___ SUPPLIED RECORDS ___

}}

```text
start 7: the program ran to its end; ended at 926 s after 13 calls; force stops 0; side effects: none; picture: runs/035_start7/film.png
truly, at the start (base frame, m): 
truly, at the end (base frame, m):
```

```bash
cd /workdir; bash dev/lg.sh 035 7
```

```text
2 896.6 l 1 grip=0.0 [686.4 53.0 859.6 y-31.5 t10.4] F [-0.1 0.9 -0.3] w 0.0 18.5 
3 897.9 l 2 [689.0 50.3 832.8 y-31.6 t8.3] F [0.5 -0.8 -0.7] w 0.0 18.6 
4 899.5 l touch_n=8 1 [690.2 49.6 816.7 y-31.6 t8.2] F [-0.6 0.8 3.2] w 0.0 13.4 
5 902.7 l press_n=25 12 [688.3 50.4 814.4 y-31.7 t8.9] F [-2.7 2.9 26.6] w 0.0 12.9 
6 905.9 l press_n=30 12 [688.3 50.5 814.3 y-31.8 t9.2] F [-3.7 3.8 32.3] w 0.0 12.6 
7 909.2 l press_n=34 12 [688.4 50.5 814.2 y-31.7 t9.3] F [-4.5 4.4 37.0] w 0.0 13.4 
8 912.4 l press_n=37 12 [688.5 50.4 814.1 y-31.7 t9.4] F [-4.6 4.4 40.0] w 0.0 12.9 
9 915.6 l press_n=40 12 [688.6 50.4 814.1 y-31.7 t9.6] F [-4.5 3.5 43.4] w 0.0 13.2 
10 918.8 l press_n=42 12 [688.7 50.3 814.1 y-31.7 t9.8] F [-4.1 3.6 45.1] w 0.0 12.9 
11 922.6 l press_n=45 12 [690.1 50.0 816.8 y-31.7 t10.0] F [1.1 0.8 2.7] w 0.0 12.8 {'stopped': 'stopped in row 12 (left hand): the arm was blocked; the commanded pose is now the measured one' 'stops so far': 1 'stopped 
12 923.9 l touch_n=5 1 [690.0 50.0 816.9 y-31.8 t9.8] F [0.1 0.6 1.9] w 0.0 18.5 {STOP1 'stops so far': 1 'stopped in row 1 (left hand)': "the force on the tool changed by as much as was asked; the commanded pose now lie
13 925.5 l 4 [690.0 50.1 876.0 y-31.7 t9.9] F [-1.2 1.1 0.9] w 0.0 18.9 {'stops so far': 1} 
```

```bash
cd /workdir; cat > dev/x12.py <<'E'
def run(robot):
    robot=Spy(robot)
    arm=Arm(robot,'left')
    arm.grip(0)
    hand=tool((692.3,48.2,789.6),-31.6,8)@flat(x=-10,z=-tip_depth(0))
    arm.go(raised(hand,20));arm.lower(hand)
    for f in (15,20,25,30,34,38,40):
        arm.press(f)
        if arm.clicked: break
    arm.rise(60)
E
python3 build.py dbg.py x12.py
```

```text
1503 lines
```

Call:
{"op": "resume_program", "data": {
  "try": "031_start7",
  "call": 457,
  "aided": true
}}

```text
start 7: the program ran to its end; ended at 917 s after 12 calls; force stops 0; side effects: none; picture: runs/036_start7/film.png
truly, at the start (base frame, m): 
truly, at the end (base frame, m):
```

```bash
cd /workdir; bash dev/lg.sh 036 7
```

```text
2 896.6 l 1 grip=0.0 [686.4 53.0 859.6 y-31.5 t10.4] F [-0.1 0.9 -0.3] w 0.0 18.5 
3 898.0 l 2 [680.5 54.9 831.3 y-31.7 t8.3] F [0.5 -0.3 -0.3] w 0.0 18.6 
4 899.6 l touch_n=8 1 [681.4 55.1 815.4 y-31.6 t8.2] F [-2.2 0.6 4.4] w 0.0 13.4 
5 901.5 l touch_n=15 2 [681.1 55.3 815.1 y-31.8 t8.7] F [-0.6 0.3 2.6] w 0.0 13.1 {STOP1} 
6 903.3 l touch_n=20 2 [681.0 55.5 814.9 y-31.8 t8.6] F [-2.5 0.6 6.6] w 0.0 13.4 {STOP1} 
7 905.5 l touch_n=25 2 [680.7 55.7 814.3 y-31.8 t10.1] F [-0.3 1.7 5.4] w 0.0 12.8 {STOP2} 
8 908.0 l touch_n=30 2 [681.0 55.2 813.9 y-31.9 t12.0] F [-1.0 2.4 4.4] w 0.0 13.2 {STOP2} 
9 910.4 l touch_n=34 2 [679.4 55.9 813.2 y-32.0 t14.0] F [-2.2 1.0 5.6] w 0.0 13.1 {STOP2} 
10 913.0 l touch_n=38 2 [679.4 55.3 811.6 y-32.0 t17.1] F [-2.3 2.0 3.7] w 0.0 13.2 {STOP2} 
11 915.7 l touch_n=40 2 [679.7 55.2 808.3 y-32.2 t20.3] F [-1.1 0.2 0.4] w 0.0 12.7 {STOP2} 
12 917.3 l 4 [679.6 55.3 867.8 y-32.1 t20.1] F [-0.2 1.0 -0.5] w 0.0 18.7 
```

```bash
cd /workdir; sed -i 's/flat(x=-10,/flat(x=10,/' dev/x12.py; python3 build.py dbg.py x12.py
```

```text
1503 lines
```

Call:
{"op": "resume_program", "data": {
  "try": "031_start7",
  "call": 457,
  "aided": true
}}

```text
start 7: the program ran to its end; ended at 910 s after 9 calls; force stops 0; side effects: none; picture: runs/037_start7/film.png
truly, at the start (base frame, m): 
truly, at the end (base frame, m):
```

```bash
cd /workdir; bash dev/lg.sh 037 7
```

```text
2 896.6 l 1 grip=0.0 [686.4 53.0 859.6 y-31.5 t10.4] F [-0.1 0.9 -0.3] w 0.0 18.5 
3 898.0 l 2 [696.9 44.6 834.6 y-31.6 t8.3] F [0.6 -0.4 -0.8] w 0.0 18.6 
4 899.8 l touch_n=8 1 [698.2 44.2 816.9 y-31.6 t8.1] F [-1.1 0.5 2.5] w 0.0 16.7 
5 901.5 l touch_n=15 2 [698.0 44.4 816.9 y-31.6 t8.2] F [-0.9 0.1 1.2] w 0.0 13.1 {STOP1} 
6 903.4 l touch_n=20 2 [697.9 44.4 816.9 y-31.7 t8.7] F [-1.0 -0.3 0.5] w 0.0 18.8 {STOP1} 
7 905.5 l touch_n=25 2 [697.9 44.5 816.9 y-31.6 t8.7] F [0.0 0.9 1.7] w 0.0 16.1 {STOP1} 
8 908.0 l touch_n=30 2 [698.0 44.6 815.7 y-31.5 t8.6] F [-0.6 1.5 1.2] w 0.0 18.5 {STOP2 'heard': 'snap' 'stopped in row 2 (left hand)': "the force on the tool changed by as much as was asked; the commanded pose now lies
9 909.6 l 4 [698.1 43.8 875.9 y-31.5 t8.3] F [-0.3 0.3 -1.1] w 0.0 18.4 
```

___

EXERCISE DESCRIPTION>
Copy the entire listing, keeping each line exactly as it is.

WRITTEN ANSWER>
}}

```text
start 7: the program ran to its end; ended at 926 s after 13 calls; force stops 0; side effects: none; picture: runs/035_start7/film.png
truly, at the start (base frame, m): 
truly, at the end (base frame, m):
```

```bash
cd /workdir; bash dev/lg.sh 035 7
```

```text
2 896.6 l 1 grip=0.0 [686.4 53.0 859.6 y-31.5 t10.4] F [-0.1 0.9 -0.3] w 0.0 18.5 
3 897.9 l 2 [689.0 50.3 832.8 y-31.6 t8.3] F [0.5 -0.8 -0.7] w 0.0 18.6 
4 899.5 l touch_n=8 1 [690.2 49.6 816.7 y-31.6 t8.2] F [-0.6 0.8 3.2] w 0.0 13.4 
5 902.7 l press_n=25 12 [688.3 50.4 814.4 y-31.7 t8.9] F [-2.7 2.9 26.6] w 0.0 12.9 
6 905.9 l press_n=30 12 [688.3 50.5 814.3 y-31.8 t9.2] F [-3.7 3.8 32.3] w 0.0 12.6 
7 909.2 l press_n=34 12 [688.4 50.5 814.2 y-31.7 t9.3] F [-4.5 4.4 37.0] w 0.0 13.4 
8 912.4 l press_n=37 12 [688.5 50.4 814.1 y-31.7 t9.4] F [-4.6 4.4 40.0] w 0.0 12.9 
9 915.6 l press_n=40 12 [688.6 50.4 814.1 y-31.7 t9.6] F [-4.5 3.5 43.4] w 0.0 13.2 
10 918.8 l press_n=42 12 [688.7 50.3 814.1 y-31.7 t9.8] F [-4.1 3.6 45.1] w 0.0 12.9 
11 922.6 l press_n=45 12 [690.1 50.0 816.8 y-31.7 t10.0] F [1.1 0.8 2.7] w 0.0 12.8 {'stopped': 'stopped in row 12 (left hand): the arm was blocked; the commanded pose is now the measured one' 'stops so far': 1 'stopped 
12 923.9 l touch_n=5 1 [690.0 50.0 816.9 y-31.8 t9.8] F [0.1 0.6 1.9] w 0.0 18.5 {STOP1 'stops so far': 1 'stopped in row 1 (left hand)': "the force on the tool changed by as much as was asked; the commanded pose now lie
13 925.5 l 4 [690.0 50.1 876.0 y-31.7 t9.9] F [-1.2 1.1 0.9] w 0.0 18.9 {'stops so far': 1} 
```

```bash
cd /workdir; cat > dev/x12.py <<'E'
def run(robot):
    robot=Spy(robot)
    arm=Arm(robot,'left')
    arm.grip(0)
    hand=tool((692.3,48.2,789.6),-31.6,8)@flat(x=-10,z=-tip_depth(0))
    arm.go(raised(hand,20));arm.lower(hand)
    for f in (15,20,25,30,34,38,40):
        arm.press(f)
        if arm.clicked: break
    arm.rise(60)
E
python3 build.py dbg.py x12.py
```

```text
1503 lines
```

Call:
{"op": "resume_program", "data": {
  "try": "031_start7",
  "call": 457,
  "aided": true
}}

```text
start 7: the program ran to its end; ended at 917 s after 12 calls; force stops 0; side effects: none; picture: runs/036_start7/film.png
truly, at the start (base frame, m): 
truly, at the end (base frame, m):
```

```bash
cd /workdir; bash dev/lg.sh 036 7
```

```text
2 896.6 l 1 grip=0.0 [686.4 53.0 859.6 y-31.5 t10.4] F [-0.1 0.9 -0.3] w 0.0 18.5 
3 898.0 l 2 [680.5 54.9 831.3 y-31.7 t8.3] F [0.5 -0.3 -0.3] w 0.0 18.6 
4 899.6 l touch_n=8 1 [681.4 55.1 815.4 y-31.6 t8.2] F [-2.2 0.6 4.4] w 0.0 13.4 
5 901.5 l touch_n=15 2 [681.1 55.3 815.1 y-31.8 t8.7] F [-0.6 0.3 2.6] w 0.0 13.1 {STOP1} 
6 903.3 l touch_n=20 2 [681.0 55.5 814.9 y-31.8 t8.6] F [-2.5 0.6 6.6] w 0.0 13.4 {STOP1} 
7 905.5 l touch_n=25 2 [680.7 55.7 814.3 y-31.8 t10.1] F [-0.3 1.7 5.4] w 0.0 12.8 {STOP2} 
8 908.0 l touch_n=30 2 [681.0 55.2 813.9 y-31.9 t12.0] F [-1.0 2.4 4.4] w 0.0 13.2 {STOP2} 
9 910.4 l touch_n=34 2 [679.4 55.9 813.2 y-32.0 t14.0] F [-2.2 1.0 5.6] w 0.0 13.1 {STOP2} 
10 913.0 l touch_n=38 2 [679.4 55.3 811.6 y-32.0 t17.1] F [-2.3 2.0 3.7] w 0.0 13.2 {STOP2} 
11 915.7 l touch_n=40 2 [679.7 55.2 808.3 y-32.2 t20.3] F [-1.1 0.2 0.4] w 0.0 12.7 {STOP2} 
12 917.3 l 4 [679.6 55.3 867.8 y-32.1 t20.1] F [-0.2 1.0 -0.5] w 0.0 18.7 
```

```bash
cd /workdir; sed -i 's/flat(x=-10,/flat(x=10,/' dev/x12.py; python3 build.py dbg.py x12.py
```

```text
1503 lines
```

Call:
{"op": "resume_program", "data": {
  "try": "031_start7",
  "call": 457,
  "aided": true
}}

```text
start 7: the program ran to its end; ended at 910 s after 9 calls; force stops 0; side effects: none; picture: runs/037_start7/film.png
truly, at the start (base frame, m): 
truly, at the end (base frame, m):
```

```bash
cd /workdir; bash dev/lg.sh 037 7
```

```text
2 896.6 l 1 grip=0.0 [686.4 53.0 859.6 y-31.5 t10.4] F [-0.1 0.9 -0.3] w 0.0 18.5 
3 898.0 l 2 [696.9 44.6 834.6 y-31.6 t8.3] F [0.6 -0.4 -0.8] w 0.0 18.6 
4 899.8 l touch_n=8 1 [698.2 44.2 816.9 y-31.6 t8.1] F [-1.1 0.5 2.5] w 0.0 16.7 
5 901.5 l touch_n=15 2 [698.0 44.4 816.9 y-31.6 t8.2] F [-0.9 0.1 1.2] w 0.0 13.1 {STOP1} 
6 903.4 l touch_n=20 2 [697.9 44.4 816.9 y-31.7 t8.7] F [-1.0 -0.3 0.5] w 0.0 18.8 {STOP1} 
7 905.5 l touch_n=25 2 [697.9 44.5 816.9 y-31.6 t8.7] F [0.0 0.9 1.7] w 0.0 16.1 {STOP1} 
8 908.0 l touch_n=30 2 [698.0 44.6 815.7 y-31.5 t8.6] F [-0.6 1.5 1.2] w 0.0 18.5 {STOP2 'heard': 'snap' 'stopped in row 2 (left hand)': "the force on the tool changed by as much as was asked; the commanded pose now lies
9 909.6 l 4 [698.1 43.8 875.9 y-31.5 t8.3] F [-0.3 0.3 -1.1] w 0.0 18.4 
```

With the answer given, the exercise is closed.